Part II of The DrHGuy Alternative Southwest Missouri Tour -If She Finds Out, This Will Break My Mother’s Heart



Footnotes


  1. My apologies to Bobby Vee who performed and Martha Sharp who wrote Come Back When You Grow Up with the line “Livin’ ain’t easy, lovin’s twice as tough”
  2. OK, “stomping ground” does not convey an accurate sense of how I spent my childhood and adolescence in that area, but “stepping-gingerly ground” seems a non-starter as a colloquialism
  3. I am, in fact, impressed by Big Brutus, and the Bread & Breakfast looks positively bucolic.
  4. As judged by the 2006 Revised Standard Heck of a Guy Blog Signification, Pith, and Primacy criteria
  5. If one gets off on defunct lead mines - and who doesn’t - southwest Missouri is the place to be
  6. See

  7. Excerpted from Wedding Protection:

    Indeed, my argument is not that these folks, suckered in by the diamond, flower, and chapel cartels to sign up for a formal marriage ceremony, don’t deserve compensatory gifts, but that others – oh, let’s say me, for example – also deserve some of the loot. Moreover, you will be happy to learn that not only have I developed a means of leveling the playing field, but I’ve also given the procedure my own special spin, creating in the process, a win-win situation.

    Have I got a deal for you.

    I admit that I’m perfectly content as and prefer to remain a member of the unmarried, but I will also point out that I certainly have the potential for getting married. Heck, if one takes a look at my first marriage, it’s clear that I am capable of marrying the wrong spouse at the wrong time for the wrong reason in the face of all kinds of warnings and signals. I am the proverbial loose cannon. And I figure that’s gotta be worth something.

    The bargain I’m offering to strike is a simple one: friends, family, and anyone else that I might find a reasonable premise to invite to my wedding, reception, showers, bachelor and bachelorette parties, etc (and I can be pretty darn clever when it comes to such rationalizations; if your name can be approximated with the English alphabet, you are in jeopardy) can either make a modest contribution (calculated at approximately half the value of an appropriate wedding present) in commemoration of my unwed status OR those same individuals can risk the pains, inconvenience, and fiscal cost of involvement in my matrimonial bliss. Now, I’m not saying I will definitely get married if you all don’t pay off. Maybe I’m just bluffing; maybe I’m not. But before you decide whether to call that bluff, consider the following.

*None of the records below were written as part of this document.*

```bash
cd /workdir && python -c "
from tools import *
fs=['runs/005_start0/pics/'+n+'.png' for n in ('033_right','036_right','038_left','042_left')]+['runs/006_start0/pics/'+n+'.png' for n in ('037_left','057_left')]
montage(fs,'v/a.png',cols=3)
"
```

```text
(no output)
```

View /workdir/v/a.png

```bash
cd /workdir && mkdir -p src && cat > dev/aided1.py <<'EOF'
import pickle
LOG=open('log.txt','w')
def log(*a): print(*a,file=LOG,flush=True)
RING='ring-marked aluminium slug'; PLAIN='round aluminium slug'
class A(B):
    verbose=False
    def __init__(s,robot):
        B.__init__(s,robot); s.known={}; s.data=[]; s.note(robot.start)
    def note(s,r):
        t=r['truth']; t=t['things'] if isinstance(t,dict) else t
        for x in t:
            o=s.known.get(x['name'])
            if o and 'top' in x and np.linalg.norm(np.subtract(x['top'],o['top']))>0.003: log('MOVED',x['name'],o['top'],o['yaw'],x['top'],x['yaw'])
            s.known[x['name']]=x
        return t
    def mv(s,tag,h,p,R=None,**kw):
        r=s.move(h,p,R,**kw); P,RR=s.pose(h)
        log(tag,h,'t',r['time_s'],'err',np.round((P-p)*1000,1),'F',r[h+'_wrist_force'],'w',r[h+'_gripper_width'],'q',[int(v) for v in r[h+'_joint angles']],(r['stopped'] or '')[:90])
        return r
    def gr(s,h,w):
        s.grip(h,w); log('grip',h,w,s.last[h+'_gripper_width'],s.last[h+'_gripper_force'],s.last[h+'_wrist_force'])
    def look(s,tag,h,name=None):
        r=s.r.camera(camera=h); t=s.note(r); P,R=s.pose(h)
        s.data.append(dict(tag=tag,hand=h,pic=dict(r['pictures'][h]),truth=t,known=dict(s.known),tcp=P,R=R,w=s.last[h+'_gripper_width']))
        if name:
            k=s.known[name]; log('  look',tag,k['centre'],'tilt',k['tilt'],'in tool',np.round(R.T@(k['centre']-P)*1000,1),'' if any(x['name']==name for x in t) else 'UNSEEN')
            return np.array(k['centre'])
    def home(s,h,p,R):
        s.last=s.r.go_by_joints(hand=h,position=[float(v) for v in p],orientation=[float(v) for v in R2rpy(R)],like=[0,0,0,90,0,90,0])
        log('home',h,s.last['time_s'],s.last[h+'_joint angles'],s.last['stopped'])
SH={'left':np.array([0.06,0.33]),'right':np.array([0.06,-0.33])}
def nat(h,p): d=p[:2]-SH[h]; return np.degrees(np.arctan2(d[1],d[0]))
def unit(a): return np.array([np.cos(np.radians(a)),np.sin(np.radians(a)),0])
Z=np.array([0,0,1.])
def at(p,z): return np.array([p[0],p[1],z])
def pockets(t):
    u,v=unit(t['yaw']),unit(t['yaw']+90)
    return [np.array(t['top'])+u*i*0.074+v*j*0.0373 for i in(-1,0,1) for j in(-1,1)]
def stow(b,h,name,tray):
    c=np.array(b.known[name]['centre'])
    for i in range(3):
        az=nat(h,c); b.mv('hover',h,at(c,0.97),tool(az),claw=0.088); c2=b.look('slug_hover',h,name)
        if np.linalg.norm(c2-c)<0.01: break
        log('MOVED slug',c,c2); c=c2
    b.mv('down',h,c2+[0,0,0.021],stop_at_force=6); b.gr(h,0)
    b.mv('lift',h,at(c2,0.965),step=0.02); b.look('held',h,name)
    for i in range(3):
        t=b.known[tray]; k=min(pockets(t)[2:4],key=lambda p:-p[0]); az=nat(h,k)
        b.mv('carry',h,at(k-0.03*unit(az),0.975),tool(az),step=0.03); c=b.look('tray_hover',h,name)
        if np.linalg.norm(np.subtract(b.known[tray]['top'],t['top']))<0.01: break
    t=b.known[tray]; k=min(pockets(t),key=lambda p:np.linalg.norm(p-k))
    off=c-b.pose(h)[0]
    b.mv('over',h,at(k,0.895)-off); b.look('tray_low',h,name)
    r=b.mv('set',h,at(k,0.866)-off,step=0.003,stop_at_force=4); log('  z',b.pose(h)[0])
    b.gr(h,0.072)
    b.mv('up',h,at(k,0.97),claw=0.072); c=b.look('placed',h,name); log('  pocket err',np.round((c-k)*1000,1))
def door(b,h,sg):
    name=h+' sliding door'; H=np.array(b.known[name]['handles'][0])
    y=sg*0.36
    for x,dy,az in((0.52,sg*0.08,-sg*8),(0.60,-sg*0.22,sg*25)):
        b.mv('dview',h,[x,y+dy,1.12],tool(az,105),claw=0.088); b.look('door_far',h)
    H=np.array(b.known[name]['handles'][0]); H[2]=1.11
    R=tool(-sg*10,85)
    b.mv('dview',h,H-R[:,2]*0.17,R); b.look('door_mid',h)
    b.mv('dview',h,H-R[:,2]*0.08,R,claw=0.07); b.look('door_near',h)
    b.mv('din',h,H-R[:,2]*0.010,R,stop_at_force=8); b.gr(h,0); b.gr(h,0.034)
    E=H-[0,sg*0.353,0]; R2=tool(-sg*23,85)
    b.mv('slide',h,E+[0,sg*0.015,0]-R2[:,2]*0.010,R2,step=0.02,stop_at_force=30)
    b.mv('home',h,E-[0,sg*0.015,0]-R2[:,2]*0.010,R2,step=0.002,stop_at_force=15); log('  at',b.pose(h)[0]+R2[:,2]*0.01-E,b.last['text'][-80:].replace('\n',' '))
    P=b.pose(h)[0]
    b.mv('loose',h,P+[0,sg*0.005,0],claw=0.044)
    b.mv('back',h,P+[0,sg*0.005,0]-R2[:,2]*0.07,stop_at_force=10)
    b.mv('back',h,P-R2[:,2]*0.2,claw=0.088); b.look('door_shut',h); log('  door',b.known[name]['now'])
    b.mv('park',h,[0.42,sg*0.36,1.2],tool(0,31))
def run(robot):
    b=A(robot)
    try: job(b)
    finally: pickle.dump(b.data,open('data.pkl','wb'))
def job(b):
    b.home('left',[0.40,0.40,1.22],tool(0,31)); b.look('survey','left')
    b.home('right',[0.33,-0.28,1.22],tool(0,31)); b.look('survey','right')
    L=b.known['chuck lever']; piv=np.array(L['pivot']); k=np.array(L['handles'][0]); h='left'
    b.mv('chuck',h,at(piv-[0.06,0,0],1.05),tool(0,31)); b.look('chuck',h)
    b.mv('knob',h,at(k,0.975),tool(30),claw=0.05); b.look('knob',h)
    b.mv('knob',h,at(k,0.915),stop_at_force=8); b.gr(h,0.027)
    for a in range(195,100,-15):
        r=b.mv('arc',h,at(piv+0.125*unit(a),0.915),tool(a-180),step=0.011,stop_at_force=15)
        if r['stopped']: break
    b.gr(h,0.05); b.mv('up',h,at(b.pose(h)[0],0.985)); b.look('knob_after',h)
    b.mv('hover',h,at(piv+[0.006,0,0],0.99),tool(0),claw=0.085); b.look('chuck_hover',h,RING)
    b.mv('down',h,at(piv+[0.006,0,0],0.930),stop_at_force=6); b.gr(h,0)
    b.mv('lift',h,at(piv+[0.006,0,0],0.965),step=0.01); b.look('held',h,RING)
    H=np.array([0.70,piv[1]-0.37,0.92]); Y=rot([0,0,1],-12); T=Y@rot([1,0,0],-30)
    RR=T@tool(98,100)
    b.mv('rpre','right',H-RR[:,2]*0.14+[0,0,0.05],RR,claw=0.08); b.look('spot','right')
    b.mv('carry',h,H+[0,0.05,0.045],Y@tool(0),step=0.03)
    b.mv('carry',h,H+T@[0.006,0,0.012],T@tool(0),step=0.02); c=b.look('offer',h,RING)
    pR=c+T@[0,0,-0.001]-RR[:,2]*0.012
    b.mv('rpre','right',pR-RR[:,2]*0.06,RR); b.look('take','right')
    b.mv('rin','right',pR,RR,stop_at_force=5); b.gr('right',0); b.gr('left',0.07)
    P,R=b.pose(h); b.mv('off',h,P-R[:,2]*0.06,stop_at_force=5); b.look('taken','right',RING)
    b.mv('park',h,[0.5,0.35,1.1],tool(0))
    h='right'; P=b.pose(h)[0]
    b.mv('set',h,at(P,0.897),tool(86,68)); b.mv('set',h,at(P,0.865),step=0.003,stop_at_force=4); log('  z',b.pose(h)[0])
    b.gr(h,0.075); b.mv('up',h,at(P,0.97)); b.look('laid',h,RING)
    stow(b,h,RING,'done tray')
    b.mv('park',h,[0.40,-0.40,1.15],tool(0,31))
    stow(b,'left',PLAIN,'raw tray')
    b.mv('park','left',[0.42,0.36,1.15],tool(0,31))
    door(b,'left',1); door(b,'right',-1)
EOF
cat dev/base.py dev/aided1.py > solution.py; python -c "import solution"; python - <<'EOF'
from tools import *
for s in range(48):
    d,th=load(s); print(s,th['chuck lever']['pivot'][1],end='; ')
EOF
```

    Those in receipt of this announcement should be aware that, if I have to make good on the threatened exchange of nuptial vows, this will not be one of those simple, quiet ceremonies with only a few family members present one is always hearing about. No, I’m thinking of a ceremony more along the lines of Papal Election meets Fear Factor – tentatively to be held at the either
    (1) The Dugout Bar of Mickey Mantle’s Holiday Inn (AAA Approved) in Joplin, Missouri (besides lending his name to the place, The Mick also authored the slogan used to push the fried chicken served in the hotel restaurant: “To get a better piece of chicken, you’d have to be a rooster;” I couldn’t make this stuff up) or, if I’m feeling more precious,
    (2) The Precious Moments Chapel in nearby Carthage Missouri, which has generously offered me a cut of the profits from the sale of figurines (the perfect souvenir!) to my mother and, should she overlook any, to the other guests.

  8. Which was exactly what happened to my colleagues and me in Spooklight Story. Further, while I cannot speak for the others, I can testify that I have remained bejesus-free since that episode.